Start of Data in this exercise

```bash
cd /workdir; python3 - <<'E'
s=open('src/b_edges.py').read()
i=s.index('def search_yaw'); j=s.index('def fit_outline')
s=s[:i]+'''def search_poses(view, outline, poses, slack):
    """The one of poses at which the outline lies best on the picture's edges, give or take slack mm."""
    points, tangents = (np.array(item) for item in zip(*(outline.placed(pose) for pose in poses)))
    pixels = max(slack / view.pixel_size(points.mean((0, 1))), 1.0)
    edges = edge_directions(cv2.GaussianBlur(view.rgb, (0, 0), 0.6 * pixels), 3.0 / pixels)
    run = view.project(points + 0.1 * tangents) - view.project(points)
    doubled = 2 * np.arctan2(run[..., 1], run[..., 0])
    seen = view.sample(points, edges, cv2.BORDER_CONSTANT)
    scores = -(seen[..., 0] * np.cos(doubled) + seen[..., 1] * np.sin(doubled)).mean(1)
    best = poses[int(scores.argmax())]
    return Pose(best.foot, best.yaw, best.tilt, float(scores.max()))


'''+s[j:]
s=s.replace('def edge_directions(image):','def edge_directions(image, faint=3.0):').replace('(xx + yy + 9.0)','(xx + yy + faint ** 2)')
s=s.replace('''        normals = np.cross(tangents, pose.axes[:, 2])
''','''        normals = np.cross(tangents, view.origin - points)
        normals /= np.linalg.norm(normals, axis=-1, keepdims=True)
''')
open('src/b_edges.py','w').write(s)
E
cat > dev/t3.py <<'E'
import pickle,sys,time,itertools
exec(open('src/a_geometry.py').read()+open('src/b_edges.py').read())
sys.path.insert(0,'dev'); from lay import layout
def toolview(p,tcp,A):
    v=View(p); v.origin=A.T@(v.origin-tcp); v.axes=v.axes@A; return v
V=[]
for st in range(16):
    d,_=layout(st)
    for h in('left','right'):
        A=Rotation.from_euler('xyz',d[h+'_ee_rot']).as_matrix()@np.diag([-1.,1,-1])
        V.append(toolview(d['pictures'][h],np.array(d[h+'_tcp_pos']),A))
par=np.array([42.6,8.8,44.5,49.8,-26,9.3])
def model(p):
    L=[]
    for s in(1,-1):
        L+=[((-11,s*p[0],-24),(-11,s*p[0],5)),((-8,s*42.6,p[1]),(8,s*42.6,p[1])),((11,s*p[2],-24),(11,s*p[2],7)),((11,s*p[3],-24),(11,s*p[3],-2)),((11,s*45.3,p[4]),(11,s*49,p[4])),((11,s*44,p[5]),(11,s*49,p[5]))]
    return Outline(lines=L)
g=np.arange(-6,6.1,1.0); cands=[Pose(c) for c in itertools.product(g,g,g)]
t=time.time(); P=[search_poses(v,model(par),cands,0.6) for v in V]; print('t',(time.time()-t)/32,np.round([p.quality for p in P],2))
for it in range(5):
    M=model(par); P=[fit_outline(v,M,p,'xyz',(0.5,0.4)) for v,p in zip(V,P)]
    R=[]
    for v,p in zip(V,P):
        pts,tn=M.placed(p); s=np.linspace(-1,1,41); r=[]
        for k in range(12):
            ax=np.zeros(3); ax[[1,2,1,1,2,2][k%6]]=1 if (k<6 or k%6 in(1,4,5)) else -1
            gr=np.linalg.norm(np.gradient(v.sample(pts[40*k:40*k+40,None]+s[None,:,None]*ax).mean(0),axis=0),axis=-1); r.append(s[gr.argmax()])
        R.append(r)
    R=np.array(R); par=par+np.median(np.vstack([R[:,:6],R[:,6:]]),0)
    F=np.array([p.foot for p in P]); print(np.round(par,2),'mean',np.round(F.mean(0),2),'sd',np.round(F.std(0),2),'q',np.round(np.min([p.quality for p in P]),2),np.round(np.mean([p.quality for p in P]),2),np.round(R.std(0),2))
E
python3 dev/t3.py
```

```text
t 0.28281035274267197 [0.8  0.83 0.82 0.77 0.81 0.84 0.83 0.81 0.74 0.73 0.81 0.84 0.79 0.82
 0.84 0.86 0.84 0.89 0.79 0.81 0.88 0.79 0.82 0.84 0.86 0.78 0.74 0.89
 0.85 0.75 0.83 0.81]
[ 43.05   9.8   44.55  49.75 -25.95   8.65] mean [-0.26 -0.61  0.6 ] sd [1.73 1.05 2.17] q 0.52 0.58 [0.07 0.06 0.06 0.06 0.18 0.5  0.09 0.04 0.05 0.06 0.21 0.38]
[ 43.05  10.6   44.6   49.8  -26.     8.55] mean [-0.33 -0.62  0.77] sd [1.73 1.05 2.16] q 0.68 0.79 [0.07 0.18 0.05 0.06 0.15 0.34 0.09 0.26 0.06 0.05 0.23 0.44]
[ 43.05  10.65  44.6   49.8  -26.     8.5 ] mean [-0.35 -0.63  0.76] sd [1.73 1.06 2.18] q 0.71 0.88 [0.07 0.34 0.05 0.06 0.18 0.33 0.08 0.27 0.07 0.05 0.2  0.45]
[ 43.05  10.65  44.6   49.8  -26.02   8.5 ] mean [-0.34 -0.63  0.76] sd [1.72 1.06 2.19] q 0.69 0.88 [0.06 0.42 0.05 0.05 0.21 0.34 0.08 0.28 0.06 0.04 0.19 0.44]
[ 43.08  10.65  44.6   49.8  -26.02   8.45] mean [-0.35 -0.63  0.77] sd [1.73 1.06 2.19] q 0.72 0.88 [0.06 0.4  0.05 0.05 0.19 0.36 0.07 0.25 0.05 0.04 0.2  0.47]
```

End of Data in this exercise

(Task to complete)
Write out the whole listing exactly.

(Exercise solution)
```bash
cd /workdir; python3 - <<'E'
s=open('src/b_edges.py').read()
i=s.index('def search_yaw'); j=s.index('def fit_outline')
s=s[:i]+'''def search_poses(view, outline, poses, slack):
    """The one of poses at which the outline lies best on the picture's edges, give or take slack mm."""
    points, tangents = (np.array(item) for item in zip(*(outline.placed(pose) for pose in poses)))
    pixels = max(slack / view.pixel_size(points.mean((0, 1))), 1.0)
    edges = edge_directions(cv2.GaussianBlur(view.rgb, (0, 0), 0.6 * pixels), 3.0 / pixels)
    run = view.project(points + 0.1 * tangents) - view.project(points)
    doubled = 2 * np.arctan2(run[..., 1], run[..., 0])
    seen = view.sample(points, edges, cv2.BORDER_CONSTANT)
    scores = -(seen[..., 0] * np.cos(doubled) + seen[..., 1] * np.sin(doubled)).mean(1)
    best = poses[int(scores.argmax())]
    return Pose(best.foot, best.yaw, best.tilt, float(scores.max()))


'''+s[j:]
s=s.replace('def edge_directions(image):','def edge_directions(image, faint=3.0):').replace('(xx + yy + 9.0)','(xx + yy + faint ** 2)')
s=s.replace('''        normals = np.cross(tangents, pose.axes[:, 2])
''','''        normals = np.cross(tangents, view.origin - points)
        normals /= np.linalg.norm(normals, axis=-1, keepdims=True)
''')
open('src/b_edges.py','w').write(s)
E
cat > dev/t3.py <<'E'
import pickle,sys,time,itertools
exec(open('src/a_geometry.py').read()+open('src/b_edges.py').read())
sys.path.insert(0,'dev'); from lay import layout
def toolview(p,tcp,A):
    v=View(p); v.origin=A.T@(v.origin-tcp); v.axes=v.axes@A; return v
V=[]
for st in range(16):
    d,_=layout(st)
    for h in('left','right'):
        A=Rotation.from_euler('xyz',d[h+'_ee_rot']).as_matrix()@np.diag([-1.,1,-1])
        V.append(toolview(d['pictures'][h],np.array(d[h+'_tcp_pos']),A))
par=np.array([42.6,8.8,44.5,49.8,-26,9.3])
def model(p):
    L=[]
    for s in(1,-1):
        L+=[((-11,s*p[0],-24),(-11,s*p[0],5)),((-8,s*42.6,p[1]),(8,s*42.6,p[1])),((11,s*p[2],-24),(11,s*p[2],7)),((11,s*p[3],-24),(11,s*p[3],-2)),((11,s*45.3,p[4]),(11,s*49,p[4])),((11,s*44,p[5]),(11,s*49,p[5]))]
    return Outline(lines=L)
g=np.arange(-6,6.1,1.0); cands=[Pose(c) for c in itertools.product(g,g,g)]
t=time.time(); P=[search_poses(v,model(par),cands,0.6) for v in V]; print('t',(time.time()-t)/32,np.round([p.quality for p in P],2))
for it in range(5):
    M=model(par); P=[fit_outline(v,M,p,'xyz',(0.5,0.4)) for v,p in zip(V,P)]
    R=[]
    for v,p in zip(V,P):
        pts,tn=M.placed(p); s=np.linspace(-1,1,41); r=[]
        for k in range(12):
            ax=np.zeros(3); ax[[1,2,1,1,2,2][k%6]]=1 if (k<6 or k%6 in(1,4,5)) else -1
            gr=np.linalg.norm(np.gradient(v.sample(pts[40*k:40*k+40,None]+s[None,:,None]*ax).mean(0),axis=0),axis=-1); r.append(s[gr.argmax()])
        R.append(r)
    R=np.array(R); par=par+np.median(np.vstack([R[:,:6],R[:,6:]]),0)
    F=np.array([p.foot for p in P]); print(np.round(par,2),'mean',np.round(F.mean(0),2),'sd',np.round(F.std(0),2),'q',np.round(np.min([p.quality for p in P]),2),np.round(np.mean([p.quality for p in P]),2),np.round(R.std(0),2))
E
python3 dev/t3.py
```

```text
t 0.28281035274267197 [0.8  0.83 0.82 0.77 0.81 0.84 0.83 0.81 0.74 0.73 0.81 0.84 0.79 0.82
 0.84 0.86 0.84 0.89 0.79 0.81 0.88 0.79 0.82 0.84 0.86 0.78 0.74 0.89
 0.85 0.75 0.83 0.81]
[ 43.05   9.8   44.55  49.75 -25.95   8.65] mean [-0.26 -0.61  0.6 ] sd [1.73 1.05 2.17] q 0.52 0.58 [0.07 0.06 0.06 0.06 0.18 0.5  0.09 0.04 0.05 0.06 0.21 0.38]
[ 43.05  10.6   44.6   49.8  -26.     8.55] mean [-0.33 -0.62  0.77] sd [1.73 1.05 2.16] q 0.68 0.79 [0.07 0.18 0.05 0.06 0.15 0.34 0.09 0.26 0.06 0.05 0.23 0.44]
[ 43.05  10.65  44.6   49.8  -26.     8.5 ] mean [-0.35 -0.63  0.76] sd [1.73 1.06 2.18] q 0.71 0.88 [0.07 0.34 0.05 0.06 0.18 0.33 0.08 0.27 0.07 0.05 0.2  0.45]
[ 43.05  10.65  44.6   49.8  -26.02   8.5 ] mean [-0.34 -0.63  0.76] sd [1.72 1.06 2.19] q 0.69 0.88 [0.06 0.42 0.05 0.05 0.21 0.34 0.08 0.28 0.06 0.04 0.19 0.44]
[ 43.08  10.65  44.6   49.8  -26.02   8.45] mean [-0.35 -0.63  0.77] sd [1.73 1.06 2.19] q 0.72 0.88 [0.06 0.4  0.05 0.05 0.19 0.36 0.07 0.25 0.05 0.04 0.2  0.47]
```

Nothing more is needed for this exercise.